すると、水の表面が、指先に向かって盛り上がった。それは、砂鉄に磁石を近付けた時の様子に近いものだった。
驚いた夏輝の集中が途切れ、水は元に戻った。
人類の適応力が凄いのか、単にこの二人が特別なのか、母親と姉はもう冷静に目の前の現象を受け止めている。
当の夏輝だけがドキドキしているような状況だ。
「本物の超能力だわ。テレビに出れると思う? お姉ちゃん」
「ちょっと地味ね。宴会芸としてなら商品価値はあるかしら」
「そうよねぇ、そんなものよねぇ」
母親は落胆を隠さない。
「それと、この力は超能力ではなくて、魔法だと思うの。何かで読んだ事があるわ。魔法には属性ってのがあって、火とか風とか水とか、それに関わる物質が操れるらしいから。ね、今の夏くんそのものでしょ?」
「じゃあ、サイコキネシスやテレパシーは使えない訳か」
「母さん、妙に詳しいのね」
「私の世代だと、超能力といえばバベルの塔に住んでいる少年なのよ」
「ふーん、そうなんだ。

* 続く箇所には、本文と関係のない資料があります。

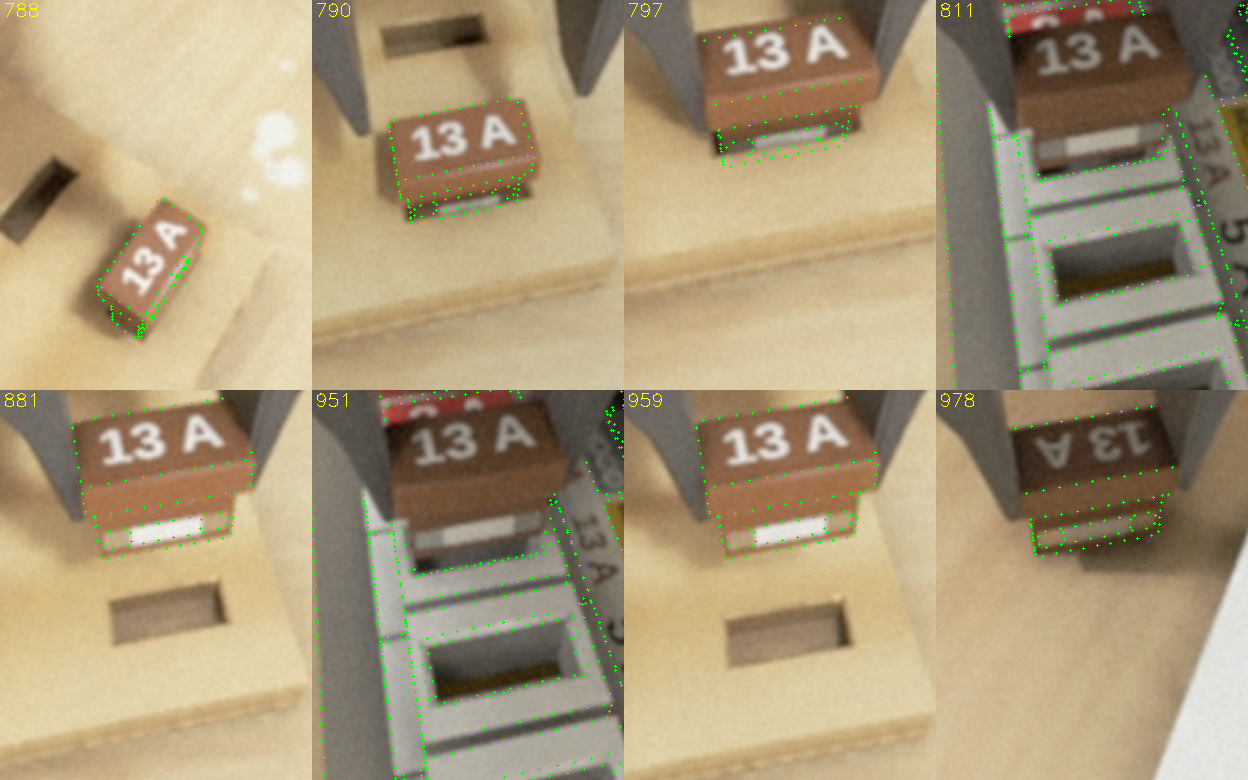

まあ、夏くんの宴会芸的な能力については大体わかったけど、問題はそれよりも、豹変した性格よね」
「性格?」
「そう。だって、世界中がオレ様の敵だぁ、なんて目してたのに、今の表情見てよ。顔だけはムダに良かったから、まんま乙女じゃない。前世の人格覚醒が、現世の人格に影響を与えたのね」
「ああ……でもそれ、何か問題あるかしら」
「大ありよ。優等生が急に不良になったら周囲は混乱するけど、その逆でも同じ事が起きるから。救いなのは、最近少し大人になってたことね」
夏輝は少し不安になった。
「混乱するかしら?」
「絶対にね。特にその女言葉には気を付けるのよ。それと、立ち振舞が上品なのはいいけど、夏君がやるとおネエっぽいから」
不安は増大するばかりだ。
「明日からの学校生活、やっていける自信が無いかも……」
夏輝は弱音を口にする。
しかし、その時すでに、母親と姉の関心はテレビの歌舞伎役者の浮気報道に移っており、夏輝の訴えは鮮やかにスルーされたのだった。